Imagens de pedágio desmontaram versão de acidente e levaram à prisão do companheiro da vítima
A morte de Henay Rosa Gonçalves Amorim, de 31 anos, inicialmente registrada como acidente de trânsito, passou a ser investigada como feminicídio após uma reviravolta nas apurações da Polícia Civil de Minas Gerais. O companheiro da vítima, Alison de Araújo Mesquita, de 43 anos, foi preso na manhã desta segunda-feira (16), durante o velório, na cidade de Divinópolis (MG).
A mudança na linha de investigação ocorreu após a análise de imagens de uma praça de pedágio na rodovia MG-050. Os vídeos mostram Henay desacordada ao volante, enquanto Alison estava no banco do passageiro. Em determinado momento, ele se inclina para dirigir o veículo de forma improvisada.
A atitude chamou a atenção da atendente do pedágio, que chegou a questionar se estava tudo bem. Alison afirmou que a companheira passava mal e disse que procuraria atendimento médico, o que não aconteceu.
Cerca de nove minutos depois, o carro invadiu a contramão e colidiu frontalmente com um ônibus de turismo.
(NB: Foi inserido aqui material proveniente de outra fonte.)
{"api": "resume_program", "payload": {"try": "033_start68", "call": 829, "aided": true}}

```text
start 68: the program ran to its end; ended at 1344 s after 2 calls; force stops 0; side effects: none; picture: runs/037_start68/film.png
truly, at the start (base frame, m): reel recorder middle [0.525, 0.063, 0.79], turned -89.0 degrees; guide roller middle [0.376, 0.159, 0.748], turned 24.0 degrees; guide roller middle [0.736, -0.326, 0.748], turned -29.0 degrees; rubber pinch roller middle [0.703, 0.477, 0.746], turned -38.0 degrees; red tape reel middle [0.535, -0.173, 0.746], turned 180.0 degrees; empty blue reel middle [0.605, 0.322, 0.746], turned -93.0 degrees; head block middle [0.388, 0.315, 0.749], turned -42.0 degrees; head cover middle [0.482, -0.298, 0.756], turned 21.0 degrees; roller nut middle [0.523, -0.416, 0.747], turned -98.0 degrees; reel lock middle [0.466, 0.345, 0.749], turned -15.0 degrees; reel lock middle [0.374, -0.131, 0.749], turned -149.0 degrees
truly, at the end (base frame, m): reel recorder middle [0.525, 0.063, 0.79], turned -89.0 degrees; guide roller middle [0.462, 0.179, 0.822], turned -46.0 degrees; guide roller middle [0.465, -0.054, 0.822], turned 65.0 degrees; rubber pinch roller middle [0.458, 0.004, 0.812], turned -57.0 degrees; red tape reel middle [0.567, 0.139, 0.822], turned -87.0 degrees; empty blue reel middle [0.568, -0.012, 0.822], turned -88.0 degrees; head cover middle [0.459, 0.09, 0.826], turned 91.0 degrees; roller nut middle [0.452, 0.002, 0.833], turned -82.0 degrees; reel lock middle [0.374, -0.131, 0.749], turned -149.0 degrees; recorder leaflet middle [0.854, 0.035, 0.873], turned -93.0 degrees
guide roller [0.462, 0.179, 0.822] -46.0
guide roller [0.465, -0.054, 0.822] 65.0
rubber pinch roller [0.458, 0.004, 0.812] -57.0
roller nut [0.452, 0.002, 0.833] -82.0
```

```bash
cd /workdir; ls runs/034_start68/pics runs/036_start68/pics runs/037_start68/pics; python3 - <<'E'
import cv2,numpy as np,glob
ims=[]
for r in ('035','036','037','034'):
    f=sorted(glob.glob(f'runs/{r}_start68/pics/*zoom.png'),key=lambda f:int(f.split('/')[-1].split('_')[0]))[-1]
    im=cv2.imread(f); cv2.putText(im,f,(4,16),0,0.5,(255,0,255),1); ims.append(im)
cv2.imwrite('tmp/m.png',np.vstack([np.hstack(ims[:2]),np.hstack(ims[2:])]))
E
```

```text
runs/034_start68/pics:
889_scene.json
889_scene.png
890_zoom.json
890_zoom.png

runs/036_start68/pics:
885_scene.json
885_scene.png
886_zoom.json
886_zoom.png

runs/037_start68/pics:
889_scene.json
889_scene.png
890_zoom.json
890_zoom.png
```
Henay morreu no local. O suspeito sobreviveu.
Indícios de homicídio
De acordo com a Polícia Civil, as lesões encontradas no corpo da vítima não eram compatíveis apenas com o impacto da colisão, levantando a suspeita de que ela já estivesse inconsciente ou morta antes do acidente. O sepultamento chegou a ser adiado para a realização de novos exames periciais.
Diante dos indícios e das imagens do pedágio, o caso passou a ser tratado oficialmente como feminicídio.
Prisão no velório
Alison foi localizado e preso enquanto participava do velório da companheira. Em depoimento, ele confessou o crime, afirmando que matou Henay e simulou o acidente para tentar despistar a polícia.
Histórico de violência
A Polícia Civil investiga se Henay já vinha sofrendo violência doméstica. Mensagens, fotos e registros hospitalares encontrados nos celulares do casal estão sendo analisados. Os aparelhos foram apreendidos e encaminhados para perícia.
O inquérito segue em andamento, aguardando o laudo de necropsia e a conclusão dos depoimentos para a formalização da tipificação do crime.